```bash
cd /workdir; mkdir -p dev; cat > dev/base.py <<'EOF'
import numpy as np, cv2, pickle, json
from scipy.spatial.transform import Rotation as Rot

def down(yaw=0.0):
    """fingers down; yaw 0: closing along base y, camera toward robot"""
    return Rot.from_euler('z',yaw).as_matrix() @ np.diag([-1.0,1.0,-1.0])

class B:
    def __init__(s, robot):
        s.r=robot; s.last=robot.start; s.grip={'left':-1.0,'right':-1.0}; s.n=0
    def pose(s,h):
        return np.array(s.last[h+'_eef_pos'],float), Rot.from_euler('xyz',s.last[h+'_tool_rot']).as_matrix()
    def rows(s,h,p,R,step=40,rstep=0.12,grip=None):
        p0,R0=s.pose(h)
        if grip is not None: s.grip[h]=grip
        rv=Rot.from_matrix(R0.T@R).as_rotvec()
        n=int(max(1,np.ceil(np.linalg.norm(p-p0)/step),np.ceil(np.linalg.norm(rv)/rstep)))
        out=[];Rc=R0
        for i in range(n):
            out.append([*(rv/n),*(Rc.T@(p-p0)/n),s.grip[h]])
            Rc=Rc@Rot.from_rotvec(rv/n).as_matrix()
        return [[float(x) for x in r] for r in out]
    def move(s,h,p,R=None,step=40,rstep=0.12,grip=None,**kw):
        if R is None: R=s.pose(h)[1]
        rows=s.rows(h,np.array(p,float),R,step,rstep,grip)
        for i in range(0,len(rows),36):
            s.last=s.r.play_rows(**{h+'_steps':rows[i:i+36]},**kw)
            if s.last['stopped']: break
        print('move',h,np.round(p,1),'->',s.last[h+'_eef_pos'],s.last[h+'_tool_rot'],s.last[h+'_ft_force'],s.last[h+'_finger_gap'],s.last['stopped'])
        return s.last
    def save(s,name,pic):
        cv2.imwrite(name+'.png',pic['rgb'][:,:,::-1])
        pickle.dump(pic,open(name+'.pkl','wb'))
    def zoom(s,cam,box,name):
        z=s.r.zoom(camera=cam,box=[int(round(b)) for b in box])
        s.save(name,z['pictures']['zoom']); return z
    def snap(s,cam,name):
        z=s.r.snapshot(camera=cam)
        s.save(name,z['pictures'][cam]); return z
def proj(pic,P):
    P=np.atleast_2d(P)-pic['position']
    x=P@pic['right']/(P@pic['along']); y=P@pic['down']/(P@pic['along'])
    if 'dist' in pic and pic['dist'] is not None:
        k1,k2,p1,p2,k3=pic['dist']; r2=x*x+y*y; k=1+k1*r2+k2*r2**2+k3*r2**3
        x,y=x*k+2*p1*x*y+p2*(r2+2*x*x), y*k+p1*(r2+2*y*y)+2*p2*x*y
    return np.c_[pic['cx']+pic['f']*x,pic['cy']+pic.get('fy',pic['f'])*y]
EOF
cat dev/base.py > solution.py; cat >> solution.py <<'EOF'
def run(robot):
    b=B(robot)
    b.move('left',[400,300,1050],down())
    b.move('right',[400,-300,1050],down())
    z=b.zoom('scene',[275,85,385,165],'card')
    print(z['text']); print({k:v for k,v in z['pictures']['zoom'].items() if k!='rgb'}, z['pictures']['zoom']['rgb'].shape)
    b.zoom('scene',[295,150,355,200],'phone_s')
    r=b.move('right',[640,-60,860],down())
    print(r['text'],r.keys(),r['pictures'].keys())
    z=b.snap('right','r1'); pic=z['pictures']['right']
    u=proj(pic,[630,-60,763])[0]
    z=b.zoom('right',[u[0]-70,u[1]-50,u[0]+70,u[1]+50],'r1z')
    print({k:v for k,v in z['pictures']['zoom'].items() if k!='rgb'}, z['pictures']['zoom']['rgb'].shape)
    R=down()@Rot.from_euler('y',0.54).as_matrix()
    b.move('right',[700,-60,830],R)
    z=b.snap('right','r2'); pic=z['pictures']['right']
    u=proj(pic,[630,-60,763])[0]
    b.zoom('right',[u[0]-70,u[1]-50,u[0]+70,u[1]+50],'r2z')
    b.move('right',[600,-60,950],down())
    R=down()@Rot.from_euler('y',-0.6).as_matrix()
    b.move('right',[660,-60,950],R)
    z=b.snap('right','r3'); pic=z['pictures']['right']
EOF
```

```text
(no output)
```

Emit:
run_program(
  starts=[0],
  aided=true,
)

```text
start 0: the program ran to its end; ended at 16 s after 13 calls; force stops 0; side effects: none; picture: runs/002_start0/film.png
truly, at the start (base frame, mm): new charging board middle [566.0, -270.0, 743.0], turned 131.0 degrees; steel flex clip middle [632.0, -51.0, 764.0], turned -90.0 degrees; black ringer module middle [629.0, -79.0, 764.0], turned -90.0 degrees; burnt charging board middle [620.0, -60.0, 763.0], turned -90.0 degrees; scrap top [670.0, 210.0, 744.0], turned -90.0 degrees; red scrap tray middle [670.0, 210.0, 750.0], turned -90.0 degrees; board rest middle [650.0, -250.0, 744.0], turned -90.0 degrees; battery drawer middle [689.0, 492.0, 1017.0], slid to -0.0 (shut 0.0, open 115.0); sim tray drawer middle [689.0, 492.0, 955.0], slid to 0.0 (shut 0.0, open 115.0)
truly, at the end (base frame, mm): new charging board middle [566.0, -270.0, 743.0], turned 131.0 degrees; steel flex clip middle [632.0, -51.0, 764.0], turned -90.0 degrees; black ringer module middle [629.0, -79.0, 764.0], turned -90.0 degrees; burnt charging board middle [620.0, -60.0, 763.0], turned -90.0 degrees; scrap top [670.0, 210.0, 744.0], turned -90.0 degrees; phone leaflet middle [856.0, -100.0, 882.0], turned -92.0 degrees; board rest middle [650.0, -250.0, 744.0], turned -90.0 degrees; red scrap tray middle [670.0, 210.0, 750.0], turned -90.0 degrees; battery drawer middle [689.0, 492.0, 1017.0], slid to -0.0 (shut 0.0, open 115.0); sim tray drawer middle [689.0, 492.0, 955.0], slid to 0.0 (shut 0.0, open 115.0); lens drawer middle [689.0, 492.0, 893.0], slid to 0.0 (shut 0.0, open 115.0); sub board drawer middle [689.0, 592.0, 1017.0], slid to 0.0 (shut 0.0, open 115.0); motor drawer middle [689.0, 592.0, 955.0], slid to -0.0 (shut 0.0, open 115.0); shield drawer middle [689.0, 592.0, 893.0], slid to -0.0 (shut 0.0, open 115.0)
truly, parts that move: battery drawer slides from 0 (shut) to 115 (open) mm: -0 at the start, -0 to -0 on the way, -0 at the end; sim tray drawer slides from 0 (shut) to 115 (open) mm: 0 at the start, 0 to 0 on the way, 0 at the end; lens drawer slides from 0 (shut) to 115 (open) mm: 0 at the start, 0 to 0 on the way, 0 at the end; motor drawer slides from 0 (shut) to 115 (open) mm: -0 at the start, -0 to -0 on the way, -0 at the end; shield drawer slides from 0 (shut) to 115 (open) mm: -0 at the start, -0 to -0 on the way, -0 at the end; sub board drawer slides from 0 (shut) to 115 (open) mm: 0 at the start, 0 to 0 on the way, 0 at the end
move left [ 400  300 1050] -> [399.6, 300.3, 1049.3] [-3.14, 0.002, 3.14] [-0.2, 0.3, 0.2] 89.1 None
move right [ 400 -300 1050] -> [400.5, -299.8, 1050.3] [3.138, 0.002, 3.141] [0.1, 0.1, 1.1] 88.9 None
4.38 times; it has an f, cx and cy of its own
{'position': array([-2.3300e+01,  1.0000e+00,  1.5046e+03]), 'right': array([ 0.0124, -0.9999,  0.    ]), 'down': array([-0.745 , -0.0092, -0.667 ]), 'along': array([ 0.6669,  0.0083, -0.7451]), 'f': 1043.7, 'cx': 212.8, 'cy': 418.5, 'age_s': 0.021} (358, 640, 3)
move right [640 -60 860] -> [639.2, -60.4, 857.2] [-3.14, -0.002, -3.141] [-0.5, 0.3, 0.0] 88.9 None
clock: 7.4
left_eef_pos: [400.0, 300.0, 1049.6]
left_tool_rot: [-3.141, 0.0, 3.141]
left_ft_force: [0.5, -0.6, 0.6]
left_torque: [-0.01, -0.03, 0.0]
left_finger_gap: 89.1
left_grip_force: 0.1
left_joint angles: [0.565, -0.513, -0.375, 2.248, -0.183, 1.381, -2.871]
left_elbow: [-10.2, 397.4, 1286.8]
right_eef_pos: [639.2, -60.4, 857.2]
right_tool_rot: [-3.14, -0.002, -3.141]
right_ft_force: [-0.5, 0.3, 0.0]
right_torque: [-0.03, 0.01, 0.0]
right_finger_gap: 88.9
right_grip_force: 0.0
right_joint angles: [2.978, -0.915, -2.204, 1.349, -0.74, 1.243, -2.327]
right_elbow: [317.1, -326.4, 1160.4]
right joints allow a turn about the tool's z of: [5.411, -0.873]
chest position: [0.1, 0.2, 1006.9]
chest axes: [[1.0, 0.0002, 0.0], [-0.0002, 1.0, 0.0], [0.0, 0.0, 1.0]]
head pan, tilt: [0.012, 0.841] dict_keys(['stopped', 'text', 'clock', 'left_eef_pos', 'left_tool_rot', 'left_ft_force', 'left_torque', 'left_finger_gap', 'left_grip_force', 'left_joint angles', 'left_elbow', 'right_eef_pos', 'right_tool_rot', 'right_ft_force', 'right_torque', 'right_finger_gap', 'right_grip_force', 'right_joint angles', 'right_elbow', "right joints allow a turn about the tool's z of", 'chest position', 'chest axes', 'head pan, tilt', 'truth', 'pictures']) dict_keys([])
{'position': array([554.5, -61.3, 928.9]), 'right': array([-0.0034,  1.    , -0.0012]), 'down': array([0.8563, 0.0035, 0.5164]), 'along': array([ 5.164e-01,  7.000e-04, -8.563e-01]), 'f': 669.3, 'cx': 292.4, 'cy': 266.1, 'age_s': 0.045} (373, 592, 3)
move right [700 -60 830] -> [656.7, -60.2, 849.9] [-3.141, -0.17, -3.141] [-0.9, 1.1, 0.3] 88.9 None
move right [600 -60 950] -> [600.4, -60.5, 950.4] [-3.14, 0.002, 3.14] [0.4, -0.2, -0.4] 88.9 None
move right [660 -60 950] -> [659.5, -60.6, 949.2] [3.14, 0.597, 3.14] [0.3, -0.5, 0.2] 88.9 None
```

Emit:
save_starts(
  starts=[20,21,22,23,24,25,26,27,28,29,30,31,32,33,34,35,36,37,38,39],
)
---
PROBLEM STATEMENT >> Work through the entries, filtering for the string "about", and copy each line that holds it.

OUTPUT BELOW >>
right joints allow a turn about the tool's z of: [5.411, -0.873]
head pan, tilt: [0.012, 0.841] dict_keys(['stopped', 'text', 'clock', 'left_eef_pos', 'left_tool_rot', 'left_ft_force', 'left_torque', 'left_finger_gap', 'left_grip_force', 'left_joint angles', 'left_elbow', 'right_eef_pos', 'right_tool_rot', 'right_ft_force', 'right_torque', 'right_finger_gap', 'right_grip_force', 'right_joint angles', 'right_elbow', "right joints allow a turn about the tool's z of", 'chest position', 'chest axes', 'head pan, tilt', 'truth', 'pictures']) dict_keys([])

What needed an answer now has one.